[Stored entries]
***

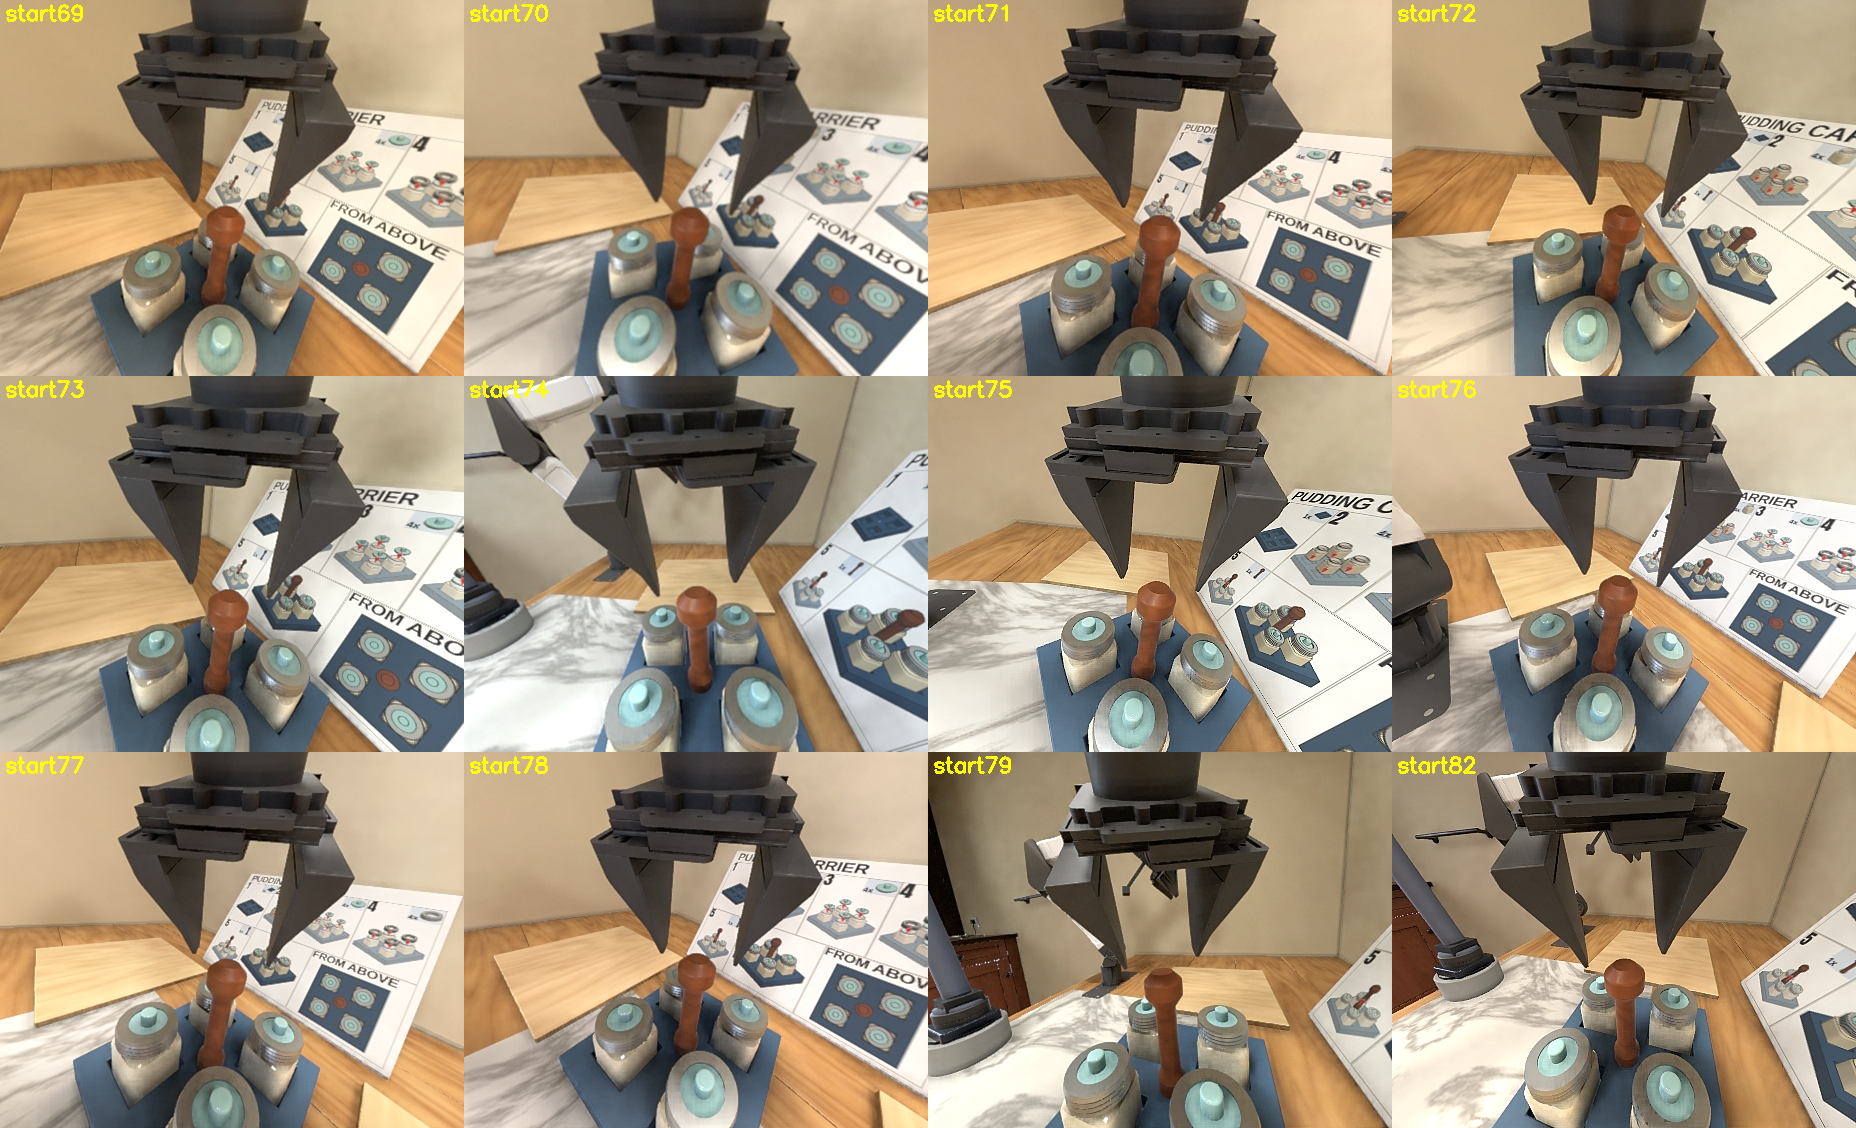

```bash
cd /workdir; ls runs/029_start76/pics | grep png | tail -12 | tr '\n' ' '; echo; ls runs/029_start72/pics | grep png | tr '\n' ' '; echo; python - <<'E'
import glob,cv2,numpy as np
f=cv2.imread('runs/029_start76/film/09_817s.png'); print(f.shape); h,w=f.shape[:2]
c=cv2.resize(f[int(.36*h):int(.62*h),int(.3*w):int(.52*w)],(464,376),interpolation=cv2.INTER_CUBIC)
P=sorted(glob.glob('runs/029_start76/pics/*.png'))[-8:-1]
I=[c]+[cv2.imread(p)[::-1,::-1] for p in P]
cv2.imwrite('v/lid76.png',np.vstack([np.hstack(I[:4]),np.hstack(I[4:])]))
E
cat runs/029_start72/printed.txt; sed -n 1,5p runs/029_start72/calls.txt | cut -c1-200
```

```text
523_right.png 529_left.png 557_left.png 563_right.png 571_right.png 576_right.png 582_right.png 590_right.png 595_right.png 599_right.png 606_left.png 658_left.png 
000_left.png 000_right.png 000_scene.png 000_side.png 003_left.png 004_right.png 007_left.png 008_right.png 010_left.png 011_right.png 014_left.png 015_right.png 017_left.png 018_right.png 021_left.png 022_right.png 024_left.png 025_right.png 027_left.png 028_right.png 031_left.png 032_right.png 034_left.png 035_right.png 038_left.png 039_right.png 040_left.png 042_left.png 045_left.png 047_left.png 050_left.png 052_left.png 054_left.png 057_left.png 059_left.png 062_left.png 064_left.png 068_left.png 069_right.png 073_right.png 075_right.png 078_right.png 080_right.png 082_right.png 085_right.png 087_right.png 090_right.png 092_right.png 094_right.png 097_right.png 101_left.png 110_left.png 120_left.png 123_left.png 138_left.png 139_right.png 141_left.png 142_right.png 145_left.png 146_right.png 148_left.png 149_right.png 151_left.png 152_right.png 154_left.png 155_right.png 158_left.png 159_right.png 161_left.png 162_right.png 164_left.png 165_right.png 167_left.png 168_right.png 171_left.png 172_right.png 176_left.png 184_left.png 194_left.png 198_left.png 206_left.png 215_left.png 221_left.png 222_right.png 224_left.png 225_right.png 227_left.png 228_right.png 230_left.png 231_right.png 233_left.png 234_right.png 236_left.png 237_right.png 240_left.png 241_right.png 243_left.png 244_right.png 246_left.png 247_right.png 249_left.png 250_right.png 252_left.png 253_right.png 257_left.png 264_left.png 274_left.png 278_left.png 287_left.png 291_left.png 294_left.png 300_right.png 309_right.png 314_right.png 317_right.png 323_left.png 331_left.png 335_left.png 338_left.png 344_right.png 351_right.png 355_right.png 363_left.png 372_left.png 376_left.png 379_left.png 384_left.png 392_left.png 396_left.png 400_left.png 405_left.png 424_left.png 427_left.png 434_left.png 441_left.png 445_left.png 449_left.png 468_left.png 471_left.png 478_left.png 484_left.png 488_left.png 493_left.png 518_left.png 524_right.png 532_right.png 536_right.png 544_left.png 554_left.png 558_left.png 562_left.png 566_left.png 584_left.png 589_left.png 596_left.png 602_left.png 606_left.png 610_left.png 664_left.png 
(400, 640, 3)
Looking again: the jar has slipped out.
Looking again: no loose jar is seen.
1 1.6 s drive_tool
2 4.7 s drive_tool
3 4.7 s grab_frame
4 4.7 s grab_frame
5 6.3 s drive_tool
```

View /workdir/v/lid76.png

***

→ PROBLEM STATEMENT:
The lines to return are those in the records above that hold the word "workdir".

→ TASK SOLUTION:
cd /workdir; ls runs/029_start76/pics | grep png | tail -12 | tr '\n' ' '; echo; ls runs/029_start72/pics | grep png | tr '\n' ' '; echo; python - <<'E'
View /workdir/v/lid76.png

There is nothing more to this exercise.